Marquette Warrior: Slavery Shakedown

Wednesday, June 15, 2005

Slavery Shakedown

From Jeff Jacoby, in the Boston Globe:
AS SOON as he learned the ugly truth, the chairman of financial-services giant Wachovia Corp. issued a remorseful nostra culpa. “We are deeply saddened by these findings,” Ken Thompson said last week. “I apologize to all Americans, and especially to African-Americans.” Wachovia acknowledged that it “cannot change the past or atone for the harm that was done.” But it promised to make amends by subsidizing the work of organizations involved in “furthering awareness and education of African-American history.”
What did Wachovia do to black Americans? Companies that were bought by companies that were bought by companies that Wachovia eventually bought owned slaves. Jacoby explains:
The 13th Amendment abolished slavery in 1865, and Wachovia wasn’t founded until 1879. The slaves for which Thompson was so apologetic were owned decades before the Civil War, when slavery was still lawful throughout the South. They were owned not by Wachovia but by the Bank of Charleston and the Georgia Railroad and Banking Co. — two of the approximately 400 financial institutions dating back to 1781 that over the centuries merged with or were acquired by other institutions that eventually became part of the conglomerate known today as Wachovia.

In other words, Thompson’s apology was for something Wachovia didn’t do, in an era when it didn’t exist, under laws it didn’t break. And as an act of contrition for this wrong it never committed, it can now expect to pay millions of dollars to activists for a wrong they never suffered.
Thus a relatively new kind of racial hustle is articulated.

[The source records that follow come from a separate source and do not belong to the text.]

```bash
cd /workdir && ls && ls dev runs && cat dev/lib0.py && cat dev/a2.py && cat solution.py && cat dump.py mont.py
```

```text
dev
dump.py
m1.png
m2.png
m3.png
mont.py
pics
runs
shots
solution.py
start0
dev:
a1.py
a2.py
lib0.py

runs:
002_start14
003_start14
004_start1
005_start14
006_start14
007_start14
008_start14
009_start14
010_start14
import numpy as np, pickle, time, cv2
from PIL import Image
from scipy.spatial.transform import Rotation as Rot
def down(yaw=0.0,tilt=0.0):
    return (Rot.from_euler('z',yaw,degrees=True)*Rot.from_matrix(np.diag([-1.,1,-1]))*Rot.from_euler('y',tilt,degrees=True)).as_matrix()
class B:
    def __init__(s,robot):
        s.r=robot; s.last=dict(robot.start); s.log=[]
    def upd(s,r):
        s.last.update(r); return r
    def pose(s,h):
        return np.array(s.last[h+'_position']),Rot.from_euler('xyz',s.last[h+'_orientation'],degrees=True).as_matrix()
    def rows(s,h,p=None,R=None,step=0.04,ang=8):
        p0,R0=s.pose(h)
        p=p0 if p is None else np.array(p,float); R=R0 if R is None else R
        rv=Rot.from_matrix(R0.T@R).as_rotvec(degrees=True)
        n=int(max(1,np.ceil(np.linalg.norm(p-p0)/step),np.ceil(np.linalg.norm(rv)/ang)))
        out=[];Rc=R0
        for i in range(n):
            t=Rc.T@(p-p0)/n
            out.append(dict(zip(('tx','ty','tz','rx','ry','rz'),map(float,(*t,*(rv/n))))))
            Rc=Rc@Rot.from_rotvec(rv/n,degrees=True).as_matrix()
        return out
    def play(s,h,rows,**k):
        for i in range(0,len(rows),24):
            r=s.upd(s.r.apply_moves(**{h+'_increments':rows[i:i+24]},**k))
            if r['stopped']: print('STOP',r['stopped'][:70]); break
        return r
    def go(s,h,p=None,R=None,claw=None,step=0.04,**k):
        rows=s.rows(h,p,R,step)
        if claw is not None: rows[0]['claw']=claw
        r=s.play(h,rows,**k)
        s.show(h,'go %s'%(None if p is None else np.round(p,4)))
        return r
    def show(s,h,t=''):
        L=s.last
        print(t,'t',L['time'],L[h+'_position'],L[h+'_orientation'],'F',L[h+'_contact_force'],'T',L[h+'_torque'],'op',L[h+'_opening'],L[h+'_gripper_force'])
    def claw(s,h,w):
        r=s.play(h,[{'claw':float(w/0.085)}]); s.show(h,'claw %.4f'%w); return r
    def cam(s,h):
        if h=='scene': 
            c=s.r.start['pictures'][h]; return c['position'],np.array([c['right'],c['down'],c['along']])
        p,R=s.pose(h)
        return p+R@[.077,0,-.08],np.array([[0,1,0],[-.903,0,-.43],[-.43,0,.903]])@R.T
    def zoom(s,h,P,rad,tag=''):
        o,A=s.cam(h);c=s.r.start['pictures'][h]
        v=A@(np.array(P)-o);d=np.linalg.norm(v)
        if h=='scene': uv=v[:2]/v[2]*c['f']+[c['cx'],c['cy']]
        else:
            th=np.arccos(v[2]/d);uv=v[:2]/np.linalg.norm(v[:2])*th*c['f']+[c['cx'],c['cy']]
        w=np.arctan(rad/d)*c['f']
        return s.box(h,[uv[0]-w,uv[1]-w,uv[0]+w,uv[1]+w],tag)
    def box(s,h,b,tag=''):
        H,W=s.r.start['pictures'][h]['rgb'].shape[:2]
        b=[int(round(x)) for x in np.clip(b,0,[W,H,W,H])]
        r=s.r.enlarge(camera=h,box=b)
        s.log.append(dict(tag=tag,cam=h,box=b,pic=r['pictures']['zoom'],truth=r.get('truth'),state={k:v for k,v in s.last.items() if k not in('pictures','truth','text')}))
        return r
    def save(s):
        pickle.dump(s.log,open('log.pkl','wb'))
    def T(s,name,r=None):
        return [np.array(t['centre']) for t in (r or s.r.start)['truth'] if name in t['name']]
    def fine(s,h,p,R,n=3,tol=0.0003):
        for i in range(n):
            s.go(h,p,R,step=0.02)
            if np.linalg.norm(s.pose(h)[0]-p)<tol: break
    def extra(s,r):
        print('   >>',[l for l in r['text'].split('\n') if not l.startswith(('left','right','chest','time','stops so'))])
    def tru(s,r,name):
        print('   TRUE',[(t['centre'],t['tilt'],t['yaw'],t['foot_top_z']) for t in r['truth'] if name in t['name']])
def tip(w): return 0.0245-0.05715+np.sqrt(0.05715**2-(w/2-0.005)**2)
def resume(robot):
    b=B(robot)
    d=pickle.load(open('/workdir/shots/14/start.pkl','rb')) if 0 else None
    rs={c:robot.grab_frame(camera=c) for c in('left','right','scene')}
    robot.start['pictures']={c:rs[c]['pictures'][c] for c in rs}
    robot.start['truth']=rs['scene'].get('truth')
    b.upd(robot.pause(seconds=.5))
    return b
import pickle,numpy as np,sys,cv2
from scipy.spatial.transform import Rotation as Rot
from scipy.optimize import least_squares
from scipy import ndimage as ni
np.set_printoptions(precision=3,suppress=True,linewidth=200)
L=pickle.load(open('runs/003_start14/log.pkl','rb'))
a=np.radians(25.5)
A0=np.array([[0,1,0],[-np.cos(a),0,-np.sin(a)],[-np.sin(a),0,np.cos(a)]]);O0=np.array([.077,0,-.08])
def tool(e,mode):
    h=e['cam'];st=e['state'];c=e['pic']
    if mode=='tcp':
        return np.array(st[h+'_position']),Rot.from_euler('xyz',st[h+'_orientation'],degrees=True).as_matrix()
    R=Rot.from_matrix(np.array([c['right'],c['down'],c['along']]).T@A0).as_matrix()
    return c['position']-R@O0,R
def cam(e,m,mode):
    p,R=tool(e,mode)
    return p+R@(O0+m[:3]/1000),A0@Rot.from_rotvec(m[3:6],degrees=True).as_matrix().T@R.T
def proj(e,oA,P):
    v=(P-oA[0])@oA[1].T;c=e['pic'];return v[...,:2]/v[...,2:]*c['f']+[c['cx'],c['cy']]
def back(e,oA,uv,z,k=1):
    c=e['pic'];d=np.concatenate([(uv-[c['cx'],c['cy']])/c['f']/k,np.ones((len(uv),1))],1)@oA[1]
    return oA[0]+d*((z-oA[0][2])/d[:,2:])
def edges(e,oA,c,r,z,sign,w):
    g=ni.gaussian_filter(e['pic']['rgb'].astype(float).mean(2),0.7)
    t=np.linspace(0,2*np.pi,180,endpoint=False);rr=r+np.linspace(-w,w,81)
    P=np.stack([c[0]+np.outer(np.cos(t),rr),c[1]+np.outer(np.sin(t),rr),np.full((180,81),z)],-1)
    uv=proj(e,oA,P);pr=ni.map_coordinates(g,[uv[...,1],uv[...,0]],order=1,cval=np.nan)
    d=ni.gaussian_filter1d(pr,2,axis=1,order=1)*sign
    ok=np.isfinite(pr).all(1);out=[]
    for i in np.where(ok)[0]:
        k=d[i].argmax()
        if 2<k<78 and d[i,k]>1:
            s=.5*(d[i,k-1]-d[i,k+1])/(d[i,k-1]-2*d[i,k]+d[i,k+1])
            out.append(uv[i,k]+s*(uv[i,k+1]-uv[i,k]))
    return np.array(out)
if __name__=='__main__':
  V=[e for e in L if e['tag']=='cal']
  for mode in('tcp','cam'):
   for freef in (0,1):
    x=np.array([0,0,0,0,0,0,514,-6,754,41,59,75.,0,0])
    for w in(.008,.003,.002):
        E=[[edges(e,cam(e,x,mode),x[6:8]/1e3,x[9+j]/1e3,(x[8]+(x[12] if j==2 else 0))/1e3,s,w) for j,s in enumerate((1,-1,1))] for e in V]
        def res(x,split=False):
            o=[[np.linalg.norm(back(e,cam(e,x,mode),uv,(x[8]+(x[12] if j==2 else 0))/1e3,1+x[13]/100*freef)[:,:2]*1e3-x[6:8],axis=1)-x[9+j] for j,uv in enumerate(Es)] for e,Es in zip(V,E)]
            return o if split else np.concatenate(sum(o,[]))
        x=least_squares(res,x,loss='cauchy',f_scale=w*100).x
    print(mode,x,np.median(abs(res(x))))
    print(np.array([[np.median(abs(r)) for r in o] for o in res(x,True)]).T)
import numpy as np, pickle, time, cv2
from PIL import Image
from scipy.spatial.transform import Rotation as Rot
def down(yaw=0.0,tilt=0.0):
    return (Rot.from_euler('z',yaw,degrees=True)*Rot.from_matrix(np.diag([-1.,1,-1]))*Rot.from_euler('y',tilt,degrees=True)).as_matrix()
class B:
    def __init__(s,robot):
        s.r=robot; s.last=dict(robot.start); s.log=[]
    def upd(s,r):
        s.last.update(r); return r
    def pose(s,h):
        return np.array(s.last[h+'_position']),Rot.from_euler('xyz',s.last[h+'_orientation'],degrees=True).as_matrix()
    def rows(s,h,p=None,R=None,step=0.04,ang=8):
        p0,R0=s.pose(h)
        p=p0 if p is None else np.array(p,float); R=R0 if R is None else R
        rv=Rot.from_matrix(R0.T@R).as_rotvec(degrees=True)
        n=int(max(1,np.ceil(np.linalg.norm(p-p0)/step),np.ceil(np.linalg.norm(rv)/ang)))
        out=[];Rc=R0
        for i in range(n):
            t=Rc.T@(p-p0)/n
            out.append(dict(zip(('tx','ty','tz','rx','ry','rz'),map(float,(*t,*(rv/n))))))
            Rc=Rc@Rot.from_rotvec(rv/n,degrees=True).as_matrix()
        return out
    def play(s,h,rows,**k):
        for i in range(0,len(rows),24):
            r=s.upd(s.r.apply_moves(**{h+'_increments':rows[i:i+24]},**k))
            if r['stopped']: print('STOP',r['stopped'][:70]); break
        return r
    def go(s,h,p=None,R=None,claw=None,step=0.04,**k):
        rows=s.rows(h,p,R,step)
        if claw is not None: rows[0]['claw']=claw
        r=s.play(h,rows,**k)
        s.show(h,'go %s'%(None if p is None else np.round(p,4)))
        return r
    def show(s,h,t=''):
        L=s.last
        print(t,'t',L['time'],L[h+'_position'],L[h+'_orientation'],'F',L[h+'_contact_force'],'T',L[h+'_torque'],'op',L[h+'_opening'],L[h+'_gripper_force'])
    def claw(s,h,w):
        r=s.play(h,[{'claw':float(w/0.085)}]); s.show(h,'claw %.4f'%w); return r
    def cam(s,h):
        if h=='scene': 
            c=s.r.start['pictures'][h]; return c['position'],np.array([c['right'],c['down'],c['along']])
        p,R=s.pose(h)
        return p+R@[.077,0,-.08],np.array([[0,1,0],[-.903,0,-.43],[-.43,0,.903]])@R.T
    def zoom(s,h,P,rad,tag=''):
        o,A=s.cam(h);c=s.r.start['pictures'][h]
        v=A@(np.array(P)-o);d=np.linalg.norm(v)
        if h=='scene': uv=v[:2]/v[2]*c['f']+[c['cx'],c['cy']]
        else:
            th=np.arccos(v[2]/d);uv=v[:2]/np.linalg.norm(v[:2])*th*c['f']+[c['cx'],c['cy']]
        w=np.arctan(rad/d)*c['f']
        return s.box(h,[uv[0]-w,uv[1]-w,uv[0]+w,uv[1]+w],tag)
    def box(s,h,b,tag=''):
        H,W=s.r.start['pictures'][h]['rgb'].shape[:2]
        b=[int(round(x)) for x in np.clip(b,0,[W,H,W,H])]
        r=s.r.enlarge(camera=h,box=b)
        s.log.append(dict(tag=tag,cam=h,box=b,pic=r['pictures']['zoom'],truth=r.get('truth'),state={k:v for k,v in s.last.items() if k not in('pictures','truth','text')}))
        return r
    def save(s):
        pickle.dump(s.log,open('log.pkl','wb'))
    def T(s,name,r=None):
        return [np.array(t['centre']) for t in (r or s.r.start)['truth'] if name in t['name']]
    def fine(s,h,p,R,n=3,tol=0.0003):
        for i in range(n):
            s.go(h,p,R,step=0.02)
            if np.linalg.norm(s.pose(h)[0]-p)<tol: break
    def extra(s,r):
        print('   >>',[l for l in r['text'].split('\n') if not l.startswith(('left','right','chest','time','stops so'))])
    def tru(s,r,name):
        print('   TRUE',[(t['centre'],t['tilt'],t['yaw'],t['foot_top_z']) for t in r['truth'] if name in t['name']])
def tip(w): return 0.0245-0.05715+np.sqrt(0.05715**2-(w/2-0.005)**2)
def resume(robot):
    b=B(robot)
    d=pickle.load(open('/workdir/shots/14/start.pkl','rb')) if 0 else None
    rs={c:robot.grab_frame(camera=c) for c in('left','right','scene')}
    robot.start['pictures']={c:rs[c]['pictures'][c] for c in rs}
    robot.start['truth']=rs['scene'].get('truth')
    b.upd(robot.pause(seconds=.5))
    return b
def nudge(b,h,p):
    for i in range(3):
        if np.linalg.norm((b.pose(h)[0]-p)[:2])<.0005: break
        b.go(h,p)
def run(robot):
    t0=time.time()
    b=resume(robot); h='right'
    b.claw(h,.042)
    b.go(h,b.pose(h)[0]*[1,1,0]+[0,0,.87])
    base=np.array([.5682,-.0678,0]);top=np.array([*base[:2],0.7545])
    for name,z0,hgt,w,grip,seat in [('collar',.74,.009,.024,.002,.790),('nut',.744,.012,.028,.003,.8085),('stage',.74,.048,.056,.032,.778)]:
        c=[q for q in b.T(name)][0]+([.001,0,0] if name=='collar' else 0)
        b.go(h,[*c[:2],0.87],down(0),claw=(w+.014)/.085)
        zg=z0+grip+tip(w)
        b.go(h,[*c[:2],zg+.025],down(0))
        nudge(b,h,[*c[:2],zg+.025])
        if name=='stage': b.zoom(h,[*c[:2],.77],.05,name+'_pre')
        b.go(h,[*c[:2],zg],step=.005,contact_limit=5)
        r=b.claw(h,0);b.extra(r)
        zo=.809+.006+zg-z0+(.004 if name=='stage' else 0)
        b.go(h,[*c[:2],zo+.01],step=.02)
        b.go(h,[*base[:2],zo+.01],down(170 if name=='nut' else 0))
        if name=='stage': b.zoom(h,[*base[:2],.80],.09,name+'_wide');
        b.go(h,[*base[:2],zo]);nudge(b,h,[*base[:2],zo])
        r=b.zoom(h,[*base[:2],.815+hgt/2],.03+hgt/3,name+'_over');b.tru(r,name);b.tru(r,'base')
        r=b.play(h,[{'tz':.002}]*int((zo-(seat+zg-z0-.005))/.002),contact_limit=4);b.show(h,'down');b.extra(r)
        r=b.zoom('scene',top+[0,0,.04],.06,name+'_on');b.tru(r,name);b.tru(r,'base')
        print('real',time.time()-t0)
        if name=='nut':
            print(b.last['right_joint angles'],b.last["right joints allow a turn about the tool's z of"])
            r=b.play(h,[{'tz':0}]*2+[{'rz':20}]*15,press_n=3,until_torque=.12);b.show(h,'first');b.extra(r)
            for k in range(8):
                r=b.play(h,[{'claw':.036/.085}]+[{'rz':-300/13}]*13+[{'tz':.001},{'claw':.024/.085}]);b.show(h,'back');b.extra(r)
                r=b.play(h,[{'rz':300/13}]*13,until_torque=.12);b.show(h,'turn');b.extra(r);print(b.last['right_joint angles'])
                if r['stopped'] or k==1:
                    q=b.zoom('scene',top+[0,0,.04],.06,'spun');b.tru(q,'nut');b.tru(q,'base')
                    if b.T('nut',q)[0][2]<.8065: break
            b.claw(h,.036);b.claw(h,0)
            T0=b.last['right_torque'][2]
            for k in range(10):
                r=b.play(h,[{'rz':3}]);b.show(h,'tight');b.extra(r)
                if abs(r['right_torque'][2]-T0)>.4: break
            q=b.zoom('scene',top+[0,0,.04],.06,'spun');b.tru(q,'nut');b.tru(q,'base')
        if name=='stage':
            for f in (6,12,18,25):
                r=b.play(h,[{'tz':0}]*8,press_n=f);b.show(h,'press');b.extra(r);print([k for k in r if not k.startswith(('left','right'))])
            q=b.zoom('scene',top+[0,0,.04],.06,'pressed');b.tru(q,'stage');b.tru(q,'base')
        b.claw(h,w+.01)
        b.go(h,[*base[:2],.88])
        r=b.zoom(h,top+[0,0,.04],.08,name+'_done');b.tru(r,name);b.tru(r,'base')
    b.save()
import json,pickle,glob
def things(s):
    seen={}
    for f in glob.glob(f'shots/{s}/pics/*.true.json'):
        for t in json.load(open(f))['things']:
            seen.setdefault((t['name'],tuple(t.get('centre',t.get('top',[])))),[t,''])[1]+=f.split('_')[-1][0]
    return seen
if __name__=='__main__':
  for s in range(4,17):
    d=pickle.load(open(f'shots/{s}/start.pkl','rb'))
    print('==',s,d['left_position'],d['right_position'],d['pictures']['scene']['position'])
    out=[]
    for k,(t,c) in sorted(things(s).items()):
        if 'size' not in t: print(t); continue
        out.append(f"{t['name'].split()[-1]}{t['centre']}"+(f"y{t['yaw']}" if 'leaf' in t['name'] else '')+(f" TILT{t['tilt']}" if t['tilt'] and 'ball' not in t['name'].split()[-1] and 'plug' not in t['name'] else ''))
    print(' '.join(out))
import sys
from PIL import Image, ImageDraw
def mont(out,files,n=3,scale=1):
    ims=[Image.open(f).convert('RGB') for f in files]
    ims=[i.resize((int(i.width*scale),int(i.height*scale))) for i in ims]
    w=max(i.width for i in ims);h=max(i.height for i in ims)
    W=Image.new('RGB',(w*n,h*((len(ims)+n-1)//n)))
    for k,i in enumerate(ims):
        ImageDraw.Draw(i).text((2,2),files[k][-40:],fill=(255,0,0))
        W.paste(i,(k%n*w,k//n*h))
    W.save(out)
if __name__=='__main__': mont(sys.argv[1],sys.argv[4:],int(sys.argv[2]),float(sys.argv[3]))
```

It doesn’t much matter to the race hustlers that:
  • No living American was either a slave or a slave owner
  • Many blacks are now affluent, and have more money than the average Wachovia stockholder, and this is especially true if one considers that pension funds and individual retirement accounts own much of the company’s stock
  • Many Americans descend from immigrant stock that came to America after slavery was abolished
  • Many other Americans are descended from men who fought in the Union army to abolish slavery, and indeed may have died in the effort
  • We have had “reparations” in the form of affirmative action and generous welfare programs for more than a generation in this country
Americans ought to be willing to say to reparations proponents: “You are not victims. You are sleazeballs engaged in a con game and a protection racket.”

But saying that has certain political risks. Just as it has always been cheaper in certain urban neighborhoods to pay protection to the Mafia than to fight the Mafia, modern corporate executives find it cheaper to try and buy off leftist activists rather than stand up to them.

But as Jacoby makes clear, this isn’t a very good strategy:
If Thompson thought he would put the slavery issue to rest by apologizing abjectly and promising to put even more money into “diversity” and “organizations that support African-Americans,” he was mistaken. No sooner had he issued his statement than it was dismissed as insufficient. “Wachovia can and must do more,” declared the head of one advocacy group in the Raleigh News & Observer. “It . . . must reinvest in the communities and the people who have been wronged.” Harvard law professor Charles Ogletree, a key reparations strategist, warned Wachovia that if it doesn’t “provide comfort to the descendants of slaves,” this issue “will haunt them for a long time.”
What will haunt Wachovia for a long time is the craven willingness of its executives to try and buy off the race hustlers.